© Belga - MOHAMMED ABED

Filtrer l’eau de mer pour sauver Gaza, le défi d’un ingénieur palestinien

« C’est l’ONU qui le dit: dans cinq ans, il n’y aura plus d’eau potable à Gaza », lance Dia Abou Aassi, qui a mis au point une machine à filtrer l’eau de mer dont il espère qu’elle sauvera l’enclave palestinienne d’un désastre programmé.

Parce qu’il s’agit d’une « vraie menace pour la vie à Gaza », cet ingénieur palestinien de 29 ans s’est tourné vers « la seule solution »: transformer l’eau de la Méditerranée, qui borde la bande de Gaza, en eau potable grâce aux nanotechnologies.

Chaque année, les 1,8 million de Gazaouis consomment 180 millions de mètres cubes d’eau, la moitié pour l’agriculture et l’industrie. D’ici cinq ans, 500.000 habitants de plus porteront la consommation à 260 millions de mètres cubes selon des projections de l’ONU et l’enclave « ne sera plus vivable », affirme Robert Turner, directeur du programme onusien à Gaza. Et d’ici un an, la nappe phréatique, déjà « à 97% polluée et dangereuse à la consommation » selon l’Autorité de l’eau, sera définitivement inutilisable.

A côté de son travail d’ingénieur, Dia s’est attelé à son projet grâce à des financements de l’Université islamique, proche du Hamas toujours au pouvoir à Gaza, et en coopération avec un centre de recherches d’Oman. Il y a peu, il devait présenter son invention lors d’un forum international à Ramallah, à une centaine de kilomètres au nord, en Cisjordanie occupée. Mais il n’a pu obtenir le permis de sortie de Gaza, sous blocus depuis neuf ans. Ce n’est pas la gloire qui intéresse celui qui est pourtant le premier inventeur arabe à utiliser les nanotechnologies pour résoudre la crise de l’eau.

Pour « sauver Gaza du désastre programmé pour 2020 », il a mené « 170 expériences », « en 14 mois », avant de parvenir à réduire la salinité de l’eau de mer à un degré acceptable pour être consommée.

Grâce à sa machine, Dia peut désormais traiter 1.000 litres par jour. Selon son assistant Alaa al-Hindi, il faudrait investir 300 millions de dollars pour construire une usine de traitement de l’eau, un financement qui leur fait défaut. Mais à Gaza, une épée de Damoclès plane au-dessus de tout projet: « il y a toujours la crainte, dit-il, que l’usine soit bombardée par Israël lors d’une nouvelle guerre, comme cela s’est passé pour la centrale électrique ».

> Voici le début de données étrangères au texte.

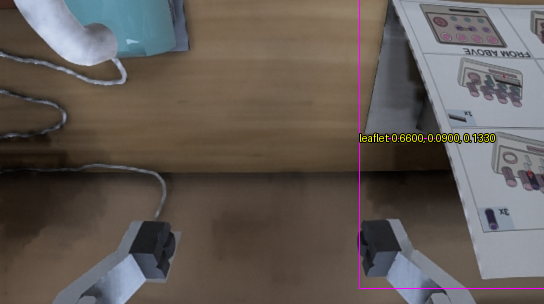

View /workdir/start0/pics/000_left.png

Jusqu’ici, Dia n’a pas obtenu de réponse à sa demande de construction d’une centrale de désalinisation adressée au gouvernement d’union palestinien. Son but est d’aligner des dizaines de ses machines pour traiter l’eau à grande échelle à travers les tuyaux de fer et les boîtiers électroniques qui projettent à grande vitesse l’eau, la filtrent puis y réinjectent les minéraux utiles. Du robinet par lequel sort l’eau traitée, il pousse la démonstration jusqu’à boire un verre.

L’apport des nanotechnologies dans le traitement de l’eau se trouve ici: cette science qui agit jusqu’à la plus petite échelle permet de filtrer les bactéries et surtout le sel. Pour Monther Shoblak, responsable local de l’eau, la solution serait de « trouver des sources alternatives » et d’arrêter de pomper la nappe phréatique « dont on tire 200 millions de mètres cubes par an, quand il faudrait n’en utiliser que 55 à 60 ».

Dans cette nappe, « le taux de chlorure, qui ne devrait pas dépasser 250 milligrammes par litre, atteint 1.500 mg/l » parce que l’eau de la Méditerranée s’y infiltre, selon l’ONU, qui pointe également du doigt « le nitrate, un agent dangereux provoquant de plus en plus de maladies dans la bande de Gaza, comme le cancer, et augmentant la mortalité infantile ».

D’après Mahmoud Daher, représentant de l’Organisation mondiale de la santé à Gaza, « les diarrhées causées par de l’eau impropre à la consommation sont en hausse, particulièrement chez les enfants ». Alors face à la crise humanitaire qui se profile, Dia s’est promis de développer son invention, quels que soient les obstacles. « C’est la vie de près de deux millions de personnes qui est en jeu », plaide-t-il.